Why am I mentioning these pieces of music? Because they sprang to mind earlier this afternoon as I finally started trying to figure out how to write about the aftermath of this eternal election cycle, which doesn’t even feel like it’s over yet. “What More Can I Say?” is what I’ve felt reading scores of aggrieved and fearful editorials. “Stop Thinking About It” is what I tell myself even as it’s clear that none of us can or even should stop thinking about it. To some degree, Less Talk, More Rock might be replaced with Elvis’ version of “A Little Less Conversation”: starting online fights and incessantly sharing memes or news stories (real, or fake) is the least anyone can do, going forward.

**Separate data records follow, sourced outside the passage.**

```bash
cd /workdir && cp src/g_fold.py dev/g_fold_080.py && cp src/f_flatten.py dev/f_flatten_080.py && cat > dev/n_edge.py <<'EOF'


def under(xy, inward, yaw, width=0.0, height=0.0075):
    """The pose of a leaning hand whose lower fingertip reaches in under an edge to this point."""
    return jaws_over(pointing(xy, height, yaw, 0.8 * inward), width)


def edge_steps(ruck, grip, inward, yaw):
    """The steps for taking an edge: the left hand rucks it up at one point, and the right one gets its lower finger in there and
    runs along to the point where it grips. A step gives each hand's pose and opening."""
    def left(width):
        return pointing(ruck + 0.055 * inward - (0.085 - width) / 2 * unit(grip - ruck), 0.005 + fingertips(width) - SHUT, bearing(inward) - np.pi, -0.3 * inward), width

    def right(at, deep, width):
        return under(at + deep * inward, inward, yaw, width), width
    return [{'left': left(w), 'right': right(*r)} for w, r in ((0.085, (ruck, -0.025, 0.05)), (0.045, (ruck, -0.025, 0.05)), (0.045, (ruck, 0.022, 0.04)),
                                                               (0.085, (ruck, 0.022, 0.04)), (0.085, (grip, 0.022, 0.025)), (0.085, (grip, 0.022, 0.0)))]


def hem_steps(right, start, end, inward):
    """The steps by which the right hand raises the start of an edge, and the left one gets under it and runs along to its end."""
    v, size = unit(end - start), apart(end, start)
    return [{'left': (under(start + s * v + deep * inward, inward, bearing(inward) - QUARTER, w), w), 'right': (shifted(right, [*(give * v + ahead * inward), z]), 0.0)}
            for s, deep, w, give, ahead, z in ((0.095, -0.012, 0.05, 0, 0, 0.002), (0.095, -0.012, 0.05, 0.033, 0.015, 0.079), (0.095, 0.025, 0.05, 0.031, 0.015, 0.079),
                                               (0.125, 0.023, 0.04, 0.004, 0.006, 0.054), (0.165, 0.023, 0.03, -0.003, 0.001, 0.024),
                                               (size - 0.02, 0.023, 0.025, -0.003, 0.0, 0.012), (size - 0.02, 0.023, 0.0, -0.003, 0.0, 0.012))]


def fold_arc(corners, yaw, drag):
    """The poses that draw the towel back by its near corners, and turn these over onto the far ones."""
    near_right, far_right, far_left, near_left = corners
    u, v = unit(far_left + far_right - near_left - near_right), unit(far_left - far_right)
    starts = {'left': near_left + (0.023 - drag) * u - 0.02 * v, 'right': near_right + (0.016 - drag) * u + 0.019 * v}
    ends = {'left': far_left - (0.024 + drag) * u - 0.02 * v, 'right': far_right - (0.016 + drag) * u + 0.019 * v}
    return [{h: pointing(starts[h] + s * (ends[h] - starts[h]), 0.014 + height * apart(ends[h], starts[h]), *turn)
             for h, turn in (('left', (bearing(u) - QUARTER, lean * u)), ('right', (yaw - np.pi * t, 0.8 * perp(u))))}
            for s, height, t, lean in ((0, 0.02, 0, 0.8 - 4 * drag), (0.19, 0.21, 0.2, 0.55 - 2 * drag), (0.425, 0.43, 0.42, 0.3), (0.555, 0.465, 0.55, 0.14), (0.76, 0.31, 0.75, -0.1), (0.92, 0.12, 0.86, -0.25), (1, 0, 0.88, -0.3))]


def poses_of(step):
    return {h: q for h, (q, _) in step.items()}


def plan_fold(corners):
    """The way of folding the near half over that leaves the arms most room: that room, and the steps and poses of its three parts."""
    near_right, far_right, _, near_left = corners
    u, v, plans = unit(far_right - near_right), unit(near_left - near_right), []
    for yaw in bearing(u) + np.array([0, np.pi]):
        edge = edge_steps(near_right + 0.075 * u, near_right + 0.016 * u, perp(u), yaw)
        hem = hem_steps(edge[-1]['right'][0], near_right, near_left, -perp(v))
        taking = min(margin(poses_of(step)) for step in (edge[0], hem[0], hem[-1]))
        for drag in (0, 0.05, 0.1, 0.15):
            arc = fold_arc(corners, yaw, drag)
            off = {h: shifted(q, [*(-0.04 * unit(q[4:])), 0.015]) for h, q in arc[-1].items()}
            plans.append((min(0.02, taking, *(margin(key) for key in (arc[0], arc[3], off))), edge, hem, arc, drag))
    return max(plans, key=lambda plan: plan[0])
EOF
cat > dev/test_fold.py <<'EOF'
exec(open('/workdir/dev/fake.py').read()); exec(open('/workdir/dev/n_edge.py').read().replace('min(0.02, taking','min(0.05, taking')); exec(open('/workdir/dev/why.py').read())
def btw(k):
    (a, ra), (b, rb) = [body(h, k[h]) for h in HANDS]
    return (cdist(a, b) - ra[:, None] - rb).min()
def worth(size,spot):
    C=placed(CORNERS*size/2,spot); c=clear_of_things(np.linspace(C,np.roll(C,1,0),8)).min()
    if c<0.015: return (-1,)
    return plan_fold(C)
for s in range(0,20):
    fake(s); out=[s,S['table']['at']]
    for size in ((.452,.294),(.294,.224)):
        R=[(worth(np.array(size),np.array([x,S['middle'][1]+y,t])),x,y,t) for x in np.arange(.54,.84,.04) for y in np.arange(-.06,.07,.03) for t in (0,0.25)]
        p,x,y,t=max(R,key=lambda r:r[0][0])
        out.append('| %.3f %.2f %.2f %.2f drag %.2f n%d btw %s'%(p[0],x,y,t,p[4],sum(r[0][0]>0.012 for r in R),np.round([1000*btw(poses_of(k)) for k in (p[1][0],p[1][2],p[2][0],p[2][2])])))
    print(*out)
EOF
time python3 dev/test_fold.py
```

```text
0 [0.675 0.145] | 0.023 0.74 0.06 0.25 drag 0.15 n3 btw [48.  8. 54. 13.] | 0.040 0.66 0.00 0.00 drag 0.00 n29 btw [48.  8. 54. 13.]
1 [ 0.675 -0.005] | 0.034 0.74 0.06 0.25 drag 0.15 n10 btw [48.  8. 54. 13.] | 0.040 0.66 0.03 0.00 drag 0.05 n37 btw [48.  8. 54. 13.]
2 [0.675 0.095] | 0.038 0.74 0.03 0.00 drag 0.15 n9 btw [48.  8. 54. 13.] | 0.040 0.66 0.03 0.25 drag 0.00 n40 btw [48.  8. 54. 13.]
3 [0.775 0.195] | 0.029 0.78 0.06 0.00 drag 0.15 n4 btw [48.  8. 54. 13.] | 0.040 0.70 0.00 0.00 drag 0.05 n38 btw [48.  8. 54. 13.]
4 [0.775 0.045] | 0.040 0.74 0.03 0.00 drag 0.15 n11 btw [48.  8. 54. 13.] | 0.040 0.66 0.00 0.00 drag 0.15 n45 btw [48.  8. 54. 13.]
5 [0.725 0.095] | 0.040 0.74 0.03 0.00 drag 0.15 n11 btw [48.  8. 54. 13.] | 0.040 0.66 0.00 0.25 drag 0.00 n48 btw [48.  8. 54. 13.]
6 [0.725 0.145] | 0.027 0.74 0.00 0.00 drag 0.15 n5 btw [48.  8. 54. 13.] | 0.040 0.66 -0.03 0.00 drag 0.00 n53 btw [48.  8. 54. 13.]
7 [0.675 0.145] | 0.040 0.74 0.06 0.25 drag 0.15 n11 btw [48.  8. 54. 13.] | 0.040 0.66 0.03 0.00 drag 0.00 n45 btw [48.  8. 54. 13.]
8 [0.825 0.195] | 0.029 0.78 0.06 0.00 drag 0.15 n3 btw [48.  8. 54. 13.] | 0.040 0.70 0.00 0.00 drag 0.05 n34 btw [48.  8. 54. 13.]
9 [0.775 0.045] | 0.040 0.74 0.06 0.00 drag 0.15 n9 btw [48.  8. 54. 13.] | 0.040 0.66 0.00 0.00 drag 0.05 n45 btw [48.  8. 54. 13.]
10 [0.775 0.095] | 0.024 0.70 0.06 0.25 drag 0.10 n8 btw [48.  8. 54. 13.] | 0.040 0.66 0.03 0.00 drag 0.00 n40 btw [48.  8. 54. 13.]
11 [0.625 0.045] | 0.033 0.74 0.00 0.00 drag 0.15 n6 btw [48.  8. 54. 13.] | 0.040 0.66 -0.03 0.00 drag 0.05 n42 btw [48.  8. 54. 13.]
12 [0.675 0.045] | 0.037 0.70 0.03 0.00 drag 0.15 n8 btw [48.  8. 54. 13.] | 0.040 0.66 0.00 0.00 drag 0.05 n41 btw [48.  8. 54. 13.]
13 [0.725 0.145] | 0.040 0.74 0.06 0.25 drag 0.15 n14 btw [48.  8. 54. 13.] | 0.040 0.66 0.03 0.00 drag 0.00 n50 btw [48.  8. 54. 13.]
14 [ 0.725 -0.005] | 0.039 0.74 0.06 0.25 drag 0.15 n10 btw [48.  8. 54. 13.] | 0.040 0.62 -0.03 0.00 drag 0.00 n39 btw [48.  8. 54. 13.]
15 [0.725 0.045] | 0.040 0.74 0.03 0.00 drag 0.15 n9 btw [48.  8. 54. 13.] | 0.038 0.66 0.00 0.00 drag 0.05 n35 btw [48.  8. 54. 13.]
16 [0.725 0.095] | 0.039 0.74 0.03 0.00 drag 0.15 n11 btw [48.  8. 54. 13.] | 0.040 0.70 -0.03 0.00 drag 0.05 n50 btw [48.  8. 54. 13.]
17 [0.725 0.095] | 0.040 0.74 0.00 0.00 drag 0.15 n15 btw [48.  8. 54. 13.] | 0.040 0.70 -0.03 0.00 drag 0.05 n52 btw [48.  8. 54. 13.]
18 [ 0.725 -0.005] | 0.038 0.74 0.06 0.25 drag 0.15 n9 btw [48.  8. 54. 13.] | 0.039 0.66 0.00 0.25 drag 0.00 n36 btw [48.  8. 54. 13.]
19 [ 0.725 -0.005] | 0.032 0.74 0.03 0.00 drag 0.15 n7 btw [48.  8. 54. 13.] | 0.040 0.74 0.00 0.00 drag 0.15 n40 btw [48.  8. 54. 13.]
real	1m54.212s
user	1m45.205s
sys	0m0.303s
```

It’s still hard to believe that we’re living in a world where Donald Trump is president-elect of the United States, where every institution and safeguard imaginable seems to be crumbling. It’s difficult to drag ourselves out of bed and lunge towards whatever the day demands. It’s terrifying to confront the possibility that nothing matters, nothing is true, and that the likelihood of random bodily harm upon leaving the house seems statistically higher than it was a month or a year before. But we have to believe it, and we have to remember it, and we have to move forward, to live our lives to the fullest.

We must persevere, remaining humane, compassionate, and resolute. If your area is hate-crime free, recognize that’s not the case everywhere; if you see a stranger threatened and intimidated in public, it’s your duty as a person and fellow American to intervene. Organize or participate in a protest action. If you’re afraid of crowds, sign petitions, contact your elected officials, donate or pursue others ways of supporting and empowering populations who’ll likely be marginalized and oppressed by Trump administration policies or the brazen white nationalists emboldened by his Electoral College victory: African-Americans, LGBT folks, Latinos, Muslims, Jews, and immigrants. Get offline, get involved, and if you’re ready to look down your nose at this post, know that I would’ve written a version of this post even if Hillary Clinton were waiting to be sworn in. Never let anyone fool you into thinking that you’re powerless; this is the moment for anyone and everyone committed to fairness human rights to make their power felt. One of my favorite Bad Religion songs is “You Are (The Government),” which is arguably truer now than it’s been in a long time.